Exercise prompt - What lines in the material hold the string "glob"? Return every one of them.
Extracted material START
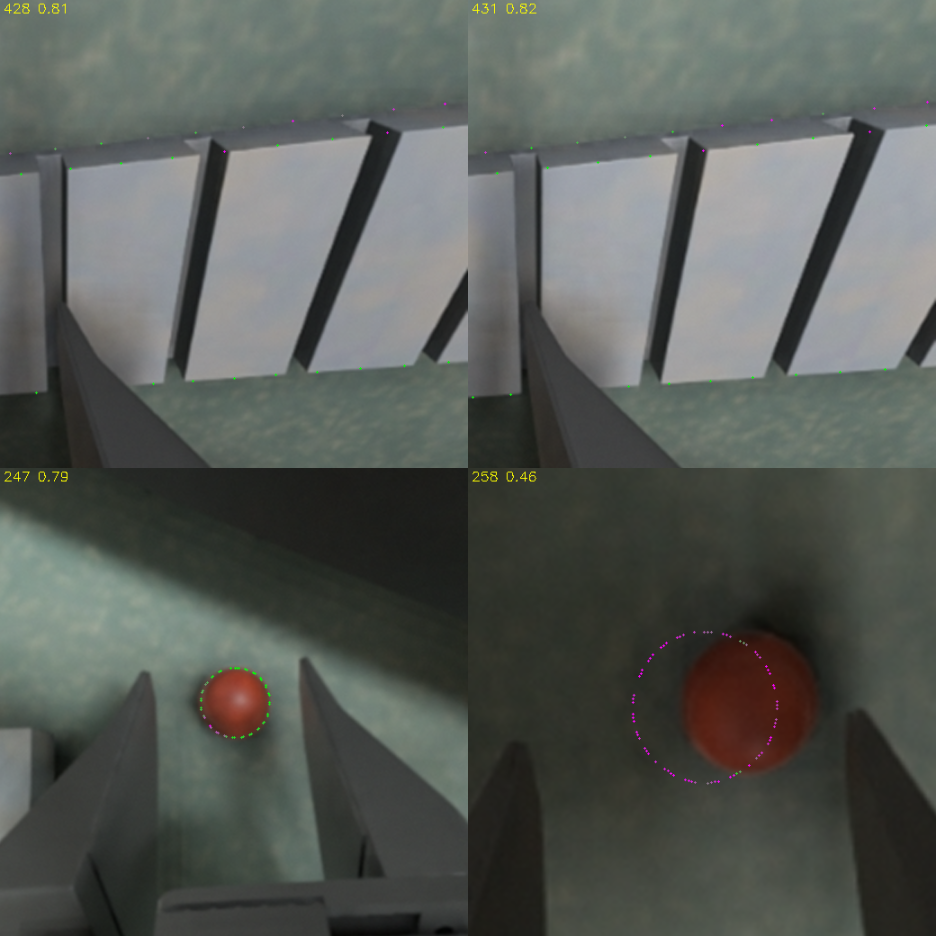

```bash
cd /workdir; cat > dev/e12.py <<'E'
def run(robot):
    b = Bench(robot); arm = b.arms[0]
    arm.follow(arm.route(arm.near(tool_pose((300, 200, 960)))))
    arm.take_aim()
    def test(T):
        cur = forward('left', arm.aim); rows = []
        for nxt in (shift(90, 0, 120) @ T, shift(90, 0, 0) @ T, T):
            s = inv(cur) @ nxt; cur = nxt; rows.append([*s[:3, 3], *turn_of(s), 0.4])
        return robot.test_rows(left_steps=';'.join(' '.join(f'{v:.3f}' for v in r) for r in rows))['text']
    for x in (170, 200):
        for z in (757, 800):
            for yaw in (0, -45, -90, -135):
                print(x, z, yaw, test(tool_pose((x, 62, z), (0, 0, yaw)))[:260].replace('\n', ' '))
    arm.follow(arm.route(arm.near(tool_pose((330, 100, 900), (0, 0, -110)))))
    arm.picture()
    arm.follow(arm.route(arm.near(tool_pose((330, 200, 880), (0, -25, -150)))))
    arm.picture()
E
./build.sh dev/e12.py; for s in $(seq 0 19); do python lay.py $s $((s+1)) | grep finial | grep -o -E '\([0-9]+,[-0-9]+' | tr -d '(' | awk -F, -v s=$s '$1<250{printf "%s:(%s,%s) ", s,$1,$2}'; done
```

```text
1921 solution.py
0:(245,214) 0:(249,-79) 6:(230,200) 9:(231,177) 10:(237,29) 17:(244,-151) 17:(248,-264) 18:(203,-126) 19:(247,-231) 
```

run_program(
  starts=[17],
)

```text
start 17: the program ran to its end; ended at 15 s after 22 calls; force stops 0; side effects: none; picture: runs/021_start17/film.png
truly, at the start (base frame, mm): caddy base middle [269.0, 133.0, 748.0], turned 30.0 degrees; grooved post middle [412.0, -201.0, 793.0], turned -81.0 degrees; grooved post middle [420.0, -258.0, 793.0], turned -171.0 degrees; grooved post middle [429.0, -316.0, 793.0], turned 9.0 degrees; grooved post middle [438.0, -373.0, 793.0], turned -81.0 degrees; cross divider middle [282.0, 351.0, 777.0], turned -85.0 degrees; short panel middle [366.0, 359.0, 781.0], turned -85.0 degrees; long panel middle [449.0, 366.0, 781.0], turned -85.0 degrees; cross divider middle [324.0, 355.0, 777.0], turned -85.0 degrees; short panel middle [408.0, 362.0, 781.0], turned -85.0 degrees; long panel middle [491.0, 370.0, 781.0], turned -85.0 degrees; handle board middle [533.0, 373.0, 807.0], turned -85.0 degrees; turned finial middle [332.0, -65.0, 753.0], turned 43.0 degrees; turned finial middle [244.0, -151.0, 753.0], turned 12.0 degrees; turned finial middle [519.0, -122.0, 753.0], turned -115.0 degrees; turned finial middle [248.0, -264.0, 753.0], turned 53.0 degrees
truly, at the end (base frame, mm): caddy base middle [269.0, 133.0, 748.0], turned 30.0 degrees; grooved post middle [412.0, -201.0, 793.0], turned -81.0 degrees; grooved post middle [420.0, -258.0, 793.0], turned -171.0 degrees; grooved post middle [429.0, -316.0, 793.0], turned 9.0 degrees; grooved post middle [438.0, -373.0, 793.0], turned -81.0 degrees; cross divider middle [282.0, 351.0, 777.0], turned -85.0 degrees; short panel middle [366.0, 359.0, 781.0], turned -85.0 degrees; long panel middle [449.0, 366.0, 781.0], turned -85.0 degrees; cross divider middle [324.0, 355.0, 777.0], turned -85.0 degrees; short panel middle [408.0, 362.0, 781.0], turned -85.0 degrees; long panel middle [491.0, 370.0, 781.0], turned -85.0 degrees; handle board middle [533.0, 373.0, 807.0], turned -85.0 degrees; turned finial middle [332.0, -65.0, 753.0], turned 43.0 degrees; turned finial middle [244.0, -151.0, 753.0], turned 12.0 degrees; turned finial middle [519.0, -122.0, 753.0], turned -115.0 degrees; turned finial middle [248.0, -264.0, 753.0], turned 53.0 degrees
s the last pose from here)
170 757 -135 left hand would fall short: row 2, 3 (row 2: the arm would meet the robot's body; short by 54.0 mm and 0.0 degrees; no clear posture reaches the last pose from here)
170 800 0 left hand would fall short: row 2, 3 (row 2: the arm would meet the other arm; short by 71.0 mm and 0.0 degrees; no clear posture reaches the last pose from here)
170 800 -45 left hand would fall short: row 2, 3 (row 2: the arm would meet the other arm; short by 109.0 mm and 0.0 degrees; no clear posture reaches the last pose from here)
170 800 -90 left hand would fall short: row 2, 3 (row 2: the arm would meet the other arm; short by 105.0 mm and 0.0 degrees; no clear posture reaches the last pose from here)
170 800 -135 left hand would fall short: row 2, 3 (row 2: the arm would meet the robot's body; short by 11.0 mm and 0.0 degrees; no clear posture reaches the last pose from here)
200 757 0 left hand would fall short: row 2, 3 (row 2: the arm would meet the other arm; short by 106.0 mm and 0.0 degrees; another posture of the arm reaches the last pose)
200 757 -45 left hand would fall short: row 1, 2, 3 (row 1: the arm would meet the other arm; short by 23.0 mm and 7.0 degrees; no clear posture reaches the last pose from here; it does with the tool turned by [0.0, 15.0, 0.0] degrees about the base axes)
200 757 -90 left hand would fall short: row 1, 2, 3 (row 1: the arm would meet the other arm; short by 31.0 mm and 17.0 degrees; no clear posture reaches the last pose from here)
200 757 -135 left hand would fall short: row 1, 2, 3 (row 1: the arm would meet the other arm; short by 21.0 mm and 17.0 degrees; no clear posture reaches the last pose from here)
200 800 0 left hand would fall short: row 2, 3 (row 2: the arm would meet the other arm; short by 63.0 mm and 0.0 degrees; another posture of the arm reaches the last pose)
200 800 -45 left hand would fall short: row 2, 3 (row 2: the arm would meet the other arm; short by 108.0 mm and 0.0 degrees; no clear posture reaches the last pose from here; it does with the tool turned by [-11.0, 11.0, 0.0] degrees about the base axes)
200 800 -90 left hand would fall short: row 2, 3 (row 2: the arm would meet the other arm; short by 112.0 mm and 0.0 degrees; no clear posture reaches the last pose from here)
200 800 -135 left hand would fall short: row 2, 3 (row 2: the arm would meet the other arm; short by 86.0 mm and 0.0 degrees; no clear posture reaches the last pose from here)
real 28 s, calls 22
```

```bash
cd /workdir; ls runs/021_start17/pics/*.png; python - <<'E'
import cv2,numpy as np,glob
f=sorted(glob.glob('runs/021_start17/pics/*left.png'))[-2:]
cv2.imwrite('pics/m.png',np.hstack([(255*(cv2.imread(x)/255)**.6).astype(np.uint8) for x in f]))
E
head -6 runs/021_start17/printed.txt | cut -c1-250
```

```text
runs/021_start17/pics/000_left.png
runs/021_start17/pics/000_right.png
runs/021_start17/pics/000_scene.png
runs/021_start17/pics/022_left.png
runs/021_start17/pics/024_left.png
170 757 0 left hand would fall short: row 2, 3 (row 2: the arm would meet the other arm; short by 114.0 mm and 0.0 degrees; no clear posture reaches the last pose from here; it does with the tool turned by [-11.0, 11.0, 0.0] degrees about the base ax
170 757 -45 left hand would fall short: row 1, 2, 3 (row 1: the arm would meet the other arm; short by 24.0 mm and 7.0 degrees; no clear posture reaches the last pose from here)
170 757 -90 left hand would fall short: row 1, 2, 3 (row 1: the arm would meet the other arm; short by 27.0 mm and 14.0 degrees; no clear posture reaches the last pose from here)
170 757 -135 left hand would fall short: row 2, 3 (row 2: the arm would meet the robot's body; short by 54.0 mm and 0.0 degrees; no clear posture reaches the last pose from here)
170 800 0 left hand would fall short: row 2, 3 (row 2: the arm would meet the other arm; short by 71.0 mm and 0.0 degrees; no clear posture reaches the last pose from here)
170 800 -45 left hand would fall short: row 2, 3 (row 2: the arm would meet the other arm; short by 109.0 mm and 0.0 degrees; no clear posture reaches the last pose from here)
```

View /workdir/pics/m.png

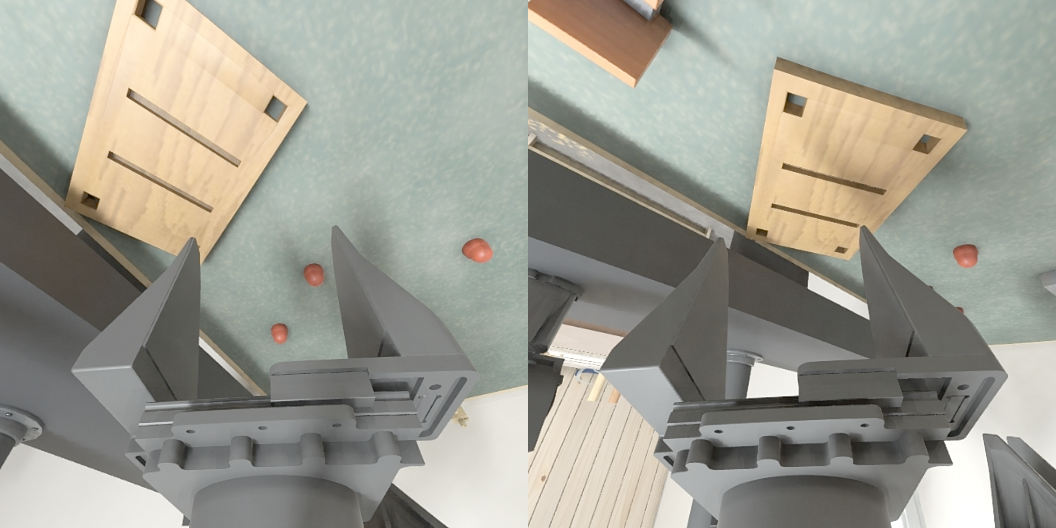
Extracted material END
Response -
import cv2,numpy as np,glob
f=sorted(glob.glob('runs/021_start17/pics/*left.png'))[-2:]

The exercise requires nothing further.